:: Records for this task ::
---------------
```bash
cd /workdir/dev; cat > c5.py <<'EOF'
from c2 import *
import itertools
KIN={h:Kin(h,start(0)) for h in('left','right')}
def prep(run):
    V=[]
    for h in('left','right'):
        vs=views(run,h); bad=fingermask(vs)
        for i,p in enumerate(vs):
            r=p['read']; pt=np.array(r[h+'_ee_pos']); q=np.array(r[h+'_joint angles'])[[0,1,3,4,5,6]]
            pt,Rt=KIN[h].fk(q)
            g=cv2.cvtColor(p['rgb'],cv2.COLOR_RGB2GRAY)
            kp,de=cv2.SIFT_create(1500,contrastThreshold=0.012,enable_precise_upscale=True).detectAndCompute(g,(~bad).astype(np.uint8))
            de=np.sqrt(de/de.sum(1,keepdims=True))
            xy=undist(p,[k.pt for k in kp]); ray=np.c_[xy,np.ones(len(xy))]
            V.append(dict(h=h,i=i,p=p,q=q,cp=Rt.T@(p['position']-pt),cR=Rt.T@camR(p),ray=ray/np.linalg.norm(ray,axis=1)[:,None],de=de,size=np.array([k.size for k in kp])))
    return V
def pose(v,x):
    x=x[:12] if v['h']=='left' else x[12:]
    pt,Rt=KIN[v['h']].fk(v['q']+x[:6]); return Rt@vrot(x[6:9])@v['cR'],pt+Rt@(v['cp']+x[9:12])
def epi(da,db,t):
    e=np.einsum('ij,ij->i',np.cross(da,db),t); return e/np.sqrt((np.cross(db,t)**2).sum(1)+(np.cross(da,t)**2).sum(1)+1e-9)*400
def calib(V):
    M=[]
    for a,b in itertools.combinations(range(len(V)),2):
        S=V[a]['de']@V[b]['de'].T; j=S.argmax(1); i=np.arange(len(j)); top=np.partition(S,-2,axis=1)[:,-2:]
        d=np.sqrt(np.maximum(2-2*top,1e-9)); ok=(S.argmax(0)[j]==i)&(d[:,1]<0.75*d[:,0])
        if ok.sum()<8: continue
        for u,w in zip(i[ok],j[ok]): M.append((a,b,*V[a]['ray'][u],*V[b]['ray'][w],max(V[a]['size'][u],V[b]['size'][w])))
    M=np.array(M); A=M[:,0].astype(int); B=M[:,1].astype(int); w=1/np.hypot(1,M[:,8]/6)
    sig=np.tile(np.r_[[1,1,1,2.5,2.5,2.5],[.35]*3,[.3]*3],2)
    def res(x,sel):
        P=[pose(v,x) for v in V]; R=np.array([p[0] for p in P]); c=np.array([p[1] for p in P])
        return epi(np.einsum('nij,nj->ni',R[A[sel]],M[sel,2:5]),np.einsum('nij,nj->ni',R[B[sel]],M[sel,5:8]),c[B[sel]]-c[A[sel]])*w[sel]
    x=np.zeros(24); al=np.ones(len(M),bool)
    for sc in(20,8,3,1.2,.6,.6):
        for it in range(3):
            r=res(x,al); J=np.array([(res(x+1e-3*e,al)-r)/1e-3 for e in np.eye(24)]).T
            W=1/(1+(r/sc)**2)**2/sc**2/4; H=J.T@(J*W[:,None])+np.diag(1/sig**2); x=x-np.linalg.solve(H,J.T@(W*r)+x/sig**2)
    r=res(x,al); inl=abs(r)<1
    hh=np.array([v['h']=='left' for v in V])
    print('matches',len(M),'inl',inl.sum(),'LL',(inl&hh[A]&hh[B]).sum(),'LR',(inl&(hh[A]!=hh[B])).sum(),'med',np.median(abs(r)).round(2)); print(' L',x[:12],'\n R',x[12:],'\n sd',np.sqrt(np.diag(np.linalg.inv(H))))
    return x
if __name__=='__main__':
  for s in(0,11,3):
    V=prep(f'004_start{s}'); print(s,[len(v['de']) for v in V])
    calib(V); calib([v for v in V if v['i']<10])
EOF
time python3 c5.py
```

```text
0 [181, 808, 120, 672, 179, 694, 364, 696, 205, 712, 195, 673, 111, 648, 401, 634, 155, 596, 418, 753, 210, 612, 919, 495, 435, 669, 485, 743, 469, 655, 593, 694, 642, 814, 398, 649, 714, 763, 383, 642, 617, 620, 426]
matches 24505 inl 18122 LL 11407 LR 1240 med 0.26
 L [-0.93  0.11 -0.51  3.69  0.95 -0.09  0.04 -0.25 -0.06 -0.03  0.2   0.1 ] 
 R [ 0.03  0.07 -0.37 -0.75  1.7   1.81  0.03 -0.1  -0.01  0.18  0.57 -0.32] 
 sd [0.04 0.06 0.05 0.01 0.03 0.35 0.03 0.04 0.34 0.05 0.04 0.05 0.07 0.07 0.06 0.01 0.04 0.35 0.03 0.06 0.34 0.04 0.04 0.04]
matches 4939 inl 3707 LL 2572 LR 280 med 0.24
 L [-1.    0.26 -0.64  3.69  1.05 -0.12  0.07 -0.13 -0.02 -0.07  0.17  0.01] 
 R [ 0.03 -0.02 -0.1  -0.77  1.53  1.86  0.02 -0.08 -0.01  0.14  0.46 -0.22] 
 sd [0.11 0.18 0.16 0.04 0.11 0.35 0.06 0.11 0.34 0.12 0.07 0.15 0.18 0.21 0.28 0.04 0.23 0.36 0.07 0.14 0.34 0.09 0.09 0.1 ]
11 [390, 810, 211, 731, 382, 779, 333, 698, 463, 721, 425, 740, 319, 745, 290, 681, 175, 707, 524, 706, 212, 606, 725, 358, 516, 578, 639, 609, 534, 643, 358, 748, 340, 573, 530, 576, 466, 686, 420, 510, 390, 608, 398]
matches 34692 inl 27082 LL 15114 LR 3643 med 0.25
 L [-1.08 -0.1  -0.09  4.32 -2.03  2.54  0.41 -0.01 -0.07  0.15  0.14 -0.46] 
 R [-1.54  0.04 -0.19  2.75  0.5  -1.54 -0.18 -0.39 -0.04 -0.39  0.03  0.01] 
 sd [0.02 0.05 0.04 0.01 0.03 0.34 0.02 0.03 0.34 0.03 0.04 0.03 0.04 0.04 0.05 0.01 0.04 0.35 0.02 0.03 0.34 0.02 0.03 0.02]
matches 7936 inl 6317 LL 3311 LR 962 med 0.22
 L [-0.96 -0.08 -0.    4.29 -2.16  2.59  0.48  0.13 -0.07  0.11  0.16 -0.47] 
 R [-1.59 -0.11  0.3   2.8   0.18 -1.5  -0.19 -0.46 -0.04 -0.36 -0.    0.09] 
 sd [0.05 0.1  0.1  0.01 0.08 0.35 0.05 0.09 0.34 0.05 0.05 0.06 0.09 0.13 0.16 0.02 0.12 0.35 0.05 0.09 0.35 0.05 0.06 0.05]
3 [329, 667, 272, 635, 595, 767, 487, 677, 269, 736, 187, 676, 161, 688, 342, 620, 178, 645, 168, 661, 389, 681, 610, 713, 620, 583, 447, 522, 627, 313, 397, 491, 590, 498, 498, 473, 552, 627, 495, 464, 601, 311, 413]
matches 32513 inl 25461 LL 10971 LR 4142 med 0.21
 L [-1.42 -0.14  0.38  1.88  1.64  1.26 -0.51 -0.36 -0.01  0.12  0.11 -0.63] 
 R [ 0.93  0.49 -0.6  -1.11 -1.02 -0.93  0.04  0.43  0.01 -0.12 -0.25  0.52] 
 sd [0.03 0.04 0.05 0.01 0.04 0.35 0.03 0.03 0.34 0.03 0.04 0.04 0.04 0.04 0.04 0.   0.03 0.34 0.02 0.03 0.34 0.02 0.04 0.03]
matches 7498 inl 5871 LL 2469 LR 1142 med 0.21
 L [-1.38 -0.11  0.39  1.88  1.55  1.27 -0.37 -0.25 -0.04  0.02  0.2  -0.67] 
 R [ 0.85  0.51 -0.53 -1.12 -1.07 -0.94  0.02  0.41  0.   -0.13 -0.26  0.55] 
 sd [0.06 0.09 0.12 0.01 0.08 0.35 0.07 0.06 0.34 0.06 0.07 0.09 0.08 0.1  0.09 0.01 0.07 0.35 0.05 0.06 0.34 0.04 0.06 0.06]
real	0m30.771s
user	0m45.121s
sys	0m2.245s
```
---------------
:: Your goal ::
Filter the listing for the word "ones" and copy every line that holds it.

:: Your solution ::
            xy=undist(p,[k.pt for k in kp]); ray=np.c_[xy,np.ones(len(xy))]
    x=np.zeros(24); al=np.ones(len(M),bool)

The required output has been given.